In a way, NVME is a bit of a 'look at my amazing low latency and crazy sequential bandwidth' when it comes to most folk. It won't make your computer suddenly run crazy-fast nor will it make your games or web-browsing faster. However for serious creators, ie video editing of 4k/8k footage, NVME makes one hell of a difference once you start working with a fair few layers of raw footage on a timeline, but saying that, even then you can still manage with good old sata if you don't mind the odd lag here and there when timeline scrubbing.

Tech these days especially, is like today's modern cars... most mid to top-end cars are pushing 0-60mph at close to supercar levels, most modern cars are more efficient though some give you crazy performance with the acceptance that they aren't exactly fuel-efficient... but look, you can still jump into your old jelopa and she will still take you wherever you want... not the best of comparisons, but I'm sure there are chaps out there still running scsi320 setups with ide drives.

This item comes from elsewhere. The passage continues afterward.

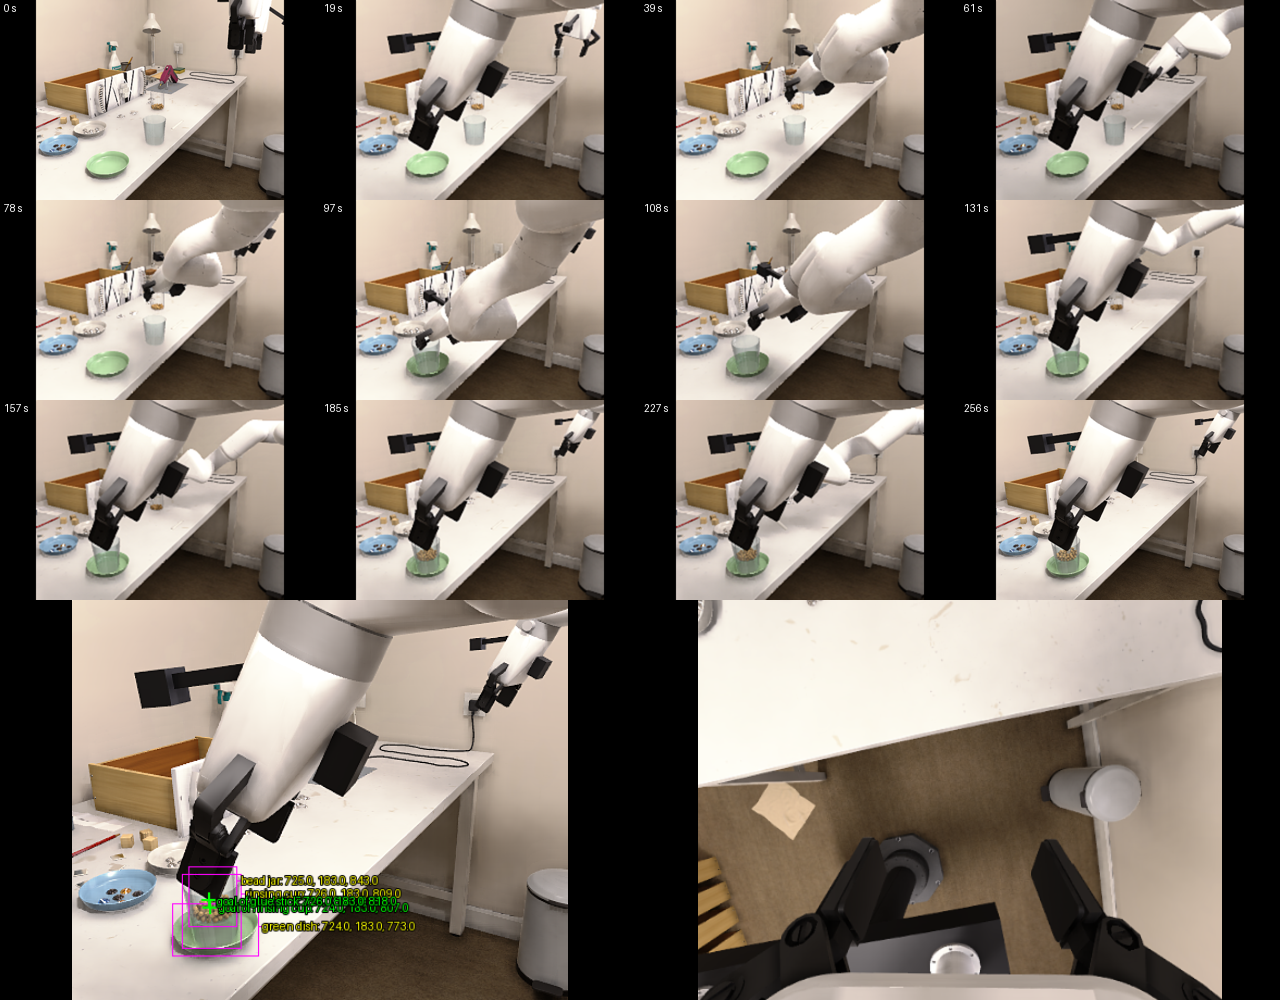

Latest tech brings bragging rights to most, only the very few are actually in need of the gains from new tech. SAS will be around for years to come, no question about it. In my experience, NVME drives produce a great deal more waste heat, and that is down to how the drives internally do something similar to how raid operates, parallel multi-chip access and all... they're not 'advanced' technology per-se, they just sit on a wider-bus and are using old-hat tech to grab a lot more data to fill that bus up and have a very short path to the CPU with a very simple commandset.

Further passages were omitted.